Saturday, October 3, 2009

Homesickness


"The ache for home lives in all of us, the safe place where we can go as we are and not be questioned." Maya Angelou
I've always felt this agonizing ache inside me - an inner cry - I want to go home. I felt it - always there - intense - overpowering - a deep gut wrenching yearning - gnawing inside - I want to go home. I just want to go home. 

But I had no home. I had no family to go to. I was alone. On the streets. My mother dead - my older sister gone - left the city - left me alone. Just him. My father - raging - using me as a scapegoat for all his hurts and frustrations. After one vicious beating - I ran......
 I want to go home! I just want to go home!

I tried to dull its pain by being stoned - shooting dope - three, sometimes four times a day - throwing up - cutting myself. But even then - I still felt its tug - that emptiness - that aloneness - that nobody cared if I lived - or was hurt - or safe - or scared. 
Homesickness - that awful ache in my gut constantly reminding me I was completely alone. - Leaving me feeling lost - afraid - Telling me I was worthless - insignificant -  my existance meaningless. 
     I want to go home!   
It pushed me to live wild, on the edge, out of control - indifferent - not caring - daring life and God to kill me. 


This past summer we moved to a new place on the lakeshore in a beautiful community  - friendly neighbours - great surroundings - tons of wildlife. It's a long way from the streets, from not having any money or material things, from the fear of being stalked by sick crazy predators - and dancing around controlling professionals who all believed they had the answers for my life - medications, low income housing, welfare, pysch hospitals, ongoing lifetime therapy........


Somehow God cut through when nothing else could. He touched me - broke the chains - gave me a sense of FINALLY coming home.  


I'm not sure how He did it - but I do know - I'm home.  I feel it. That throbbing ache inside - gone. I'm not running alone anymore. I'm not afraid. And I'm with people - who love me - really love me - who care......


     I don't ever want to get so comfortable that I forget what it feels like to be homesick on the inside. I don't ever want to forget - I want my hand to always be extended - to reach out and help someone else find their way home.  

22 comments:

Amy DeTrempe said...

I am so glad you found "home". more importantly, I am so glad God is with you in that home and you have fould a peaceful place to be.

Denise said...

God is your home sweetie, you will forever have a home with Him.

Elizabeth Mahlou said...

I think it is very typical for abused children who are now adults to want to go home. I fantasize about that at times. The problem is, as you say, there is no home. What we want is not to go home; we want to have had a home. Realistically speaking, though, that cannot happen. So, it is pretty wonderful that God makes a home for us, instead. A loving one.

Andrea said...

Oh, Sara...I praise GOD with you for giving you the peace that passes all understanding. Yes, never to forget the longing of home....so that we might be usable vessels for our Heavenly Father.

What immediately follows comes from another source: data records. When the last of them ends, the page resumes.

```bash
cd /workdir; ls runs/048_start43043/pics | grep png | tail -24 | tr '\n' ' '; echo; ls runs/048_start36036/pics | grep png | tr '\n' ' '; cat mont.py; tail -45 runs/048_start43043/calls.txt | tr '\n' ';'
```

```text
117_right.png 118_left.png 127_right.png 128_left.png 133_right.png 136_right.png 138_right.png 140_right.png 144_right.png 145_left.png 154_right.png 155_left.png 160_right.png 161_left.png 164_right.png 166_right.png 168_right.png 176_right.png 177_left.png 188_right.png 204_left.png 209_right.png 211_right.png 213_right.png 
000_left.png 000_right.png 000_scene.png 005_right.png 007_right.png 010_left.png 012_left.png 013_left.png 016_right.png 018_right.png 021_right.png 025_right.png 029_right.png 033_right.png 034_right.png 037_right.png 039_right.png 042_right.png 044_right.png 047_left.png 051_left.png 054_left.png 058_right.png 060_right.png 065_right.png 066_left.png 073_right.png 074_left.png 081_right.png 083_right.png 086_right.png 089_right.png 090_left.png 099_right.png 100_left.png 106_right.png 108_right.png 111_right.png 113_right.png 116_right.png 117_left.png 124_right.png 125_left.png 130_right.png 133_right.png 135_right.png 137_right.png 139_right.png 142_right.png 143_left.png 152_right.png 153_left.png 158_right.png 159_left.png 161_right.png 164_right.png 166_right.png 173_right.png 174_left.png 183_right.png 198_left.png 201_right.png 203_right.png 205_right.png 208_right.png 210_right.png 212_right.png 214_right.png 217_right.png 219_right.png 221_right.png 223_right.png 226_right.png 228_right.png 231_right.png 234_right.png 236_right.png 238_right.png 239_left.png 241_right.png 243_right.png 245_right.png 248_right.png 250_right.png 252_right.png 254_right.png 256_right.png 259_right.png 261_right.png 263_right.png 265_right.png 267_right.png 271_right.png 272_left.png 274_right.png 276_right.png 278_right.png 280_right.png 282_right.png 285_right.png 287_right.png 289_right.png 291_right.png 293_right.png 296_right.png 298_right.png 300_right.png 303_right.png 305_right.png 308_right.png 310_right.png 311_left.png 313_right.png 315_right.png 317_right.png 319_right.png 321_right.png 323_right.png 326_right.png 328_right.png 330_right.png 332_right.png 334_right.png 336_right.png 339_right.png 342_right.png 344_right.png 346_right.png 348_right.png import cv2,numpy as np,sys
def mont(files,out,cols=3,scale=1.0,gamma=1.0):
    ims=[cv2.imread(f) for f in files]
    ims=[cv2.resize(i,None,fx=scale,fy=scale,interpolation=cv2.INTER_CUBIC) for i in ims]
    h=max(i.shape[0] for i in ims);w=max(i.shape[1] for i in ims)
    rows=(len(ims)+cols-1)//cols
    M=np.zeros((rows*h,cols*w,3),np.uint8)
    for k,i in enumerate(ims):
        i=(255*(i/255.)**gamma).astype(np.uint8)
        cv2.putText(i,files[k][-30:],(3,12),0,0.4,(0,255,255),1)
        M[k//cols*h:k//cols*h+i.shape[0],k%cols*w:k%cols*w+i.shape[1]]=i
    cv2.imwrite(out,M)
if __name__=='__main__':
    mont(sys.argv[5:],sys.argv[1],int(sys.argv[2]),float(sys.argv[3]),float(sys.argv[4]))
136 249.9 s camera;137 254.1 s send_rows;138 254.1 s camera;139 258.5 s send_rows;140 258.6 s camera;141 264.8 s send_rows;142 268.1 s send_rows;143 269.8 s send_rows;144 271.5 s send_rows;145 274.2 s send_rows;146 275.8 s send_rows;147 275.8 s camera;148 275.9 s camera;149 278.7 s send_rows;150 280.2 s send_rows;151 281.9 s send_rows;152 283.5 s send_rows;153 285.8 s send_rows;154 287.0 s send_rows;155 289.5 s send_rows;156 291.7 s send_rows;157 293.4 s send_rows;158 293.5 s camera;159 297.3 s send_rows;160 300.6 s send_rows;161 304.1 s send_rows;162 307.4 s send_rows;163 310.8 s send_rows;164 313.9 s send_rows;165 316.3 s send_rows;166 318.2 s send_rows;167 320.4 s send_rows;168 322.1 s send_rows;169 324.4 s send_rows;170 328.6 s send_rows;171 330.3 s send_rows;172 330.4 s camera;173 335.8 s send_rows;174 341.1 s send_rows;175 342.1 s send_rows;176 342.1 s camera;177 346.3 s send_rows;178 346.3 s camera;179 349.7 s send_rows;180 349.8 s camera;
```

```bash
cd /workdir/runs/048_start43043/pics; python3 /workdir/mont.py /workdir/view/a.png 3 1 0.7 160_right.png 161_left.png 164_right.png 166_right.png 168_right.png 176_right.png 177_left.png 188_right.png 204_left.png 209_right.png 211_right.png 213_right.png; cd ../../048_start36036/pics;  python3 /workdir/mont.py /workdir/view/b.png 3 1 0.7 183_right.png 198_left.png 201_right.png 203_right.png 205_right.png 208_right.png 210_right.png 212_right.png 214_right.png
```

Much love, hugs, and prayers, andrea

Sue said...

I know that's something that really means a lot to you so I am SO SO happy for you!!!!

You've put a smile on my face today too.

Love you my blog friend. xx

VICKI IN AZ said...

This is a wonderful post of gratitude. Your home your heart your family. I am so grateful to be a part of your life.

Paula said...

Sarah, mill of safe warm hugs from over here. I am so very happy for you having found HOME. I so very much can relate as for so long I feel alone, an outsider, not belonging anywhere. I still feel that way so I am glad to know it can be found and recognized as such. Love to you.

Gaia said...

Through the grace of God, you found home.. you were blessed. There are many out there, who tried to reach out, yet never finding. God be with you always.

speck of dust said...

I relate to this. It was such a strong feeling during my depression when I started therapy again. I had such a strong feeling to run out the door and run SOMEWHERE and the grief that I felt I had no home to run to was immense. And the anger and despair made me want to not live anymore.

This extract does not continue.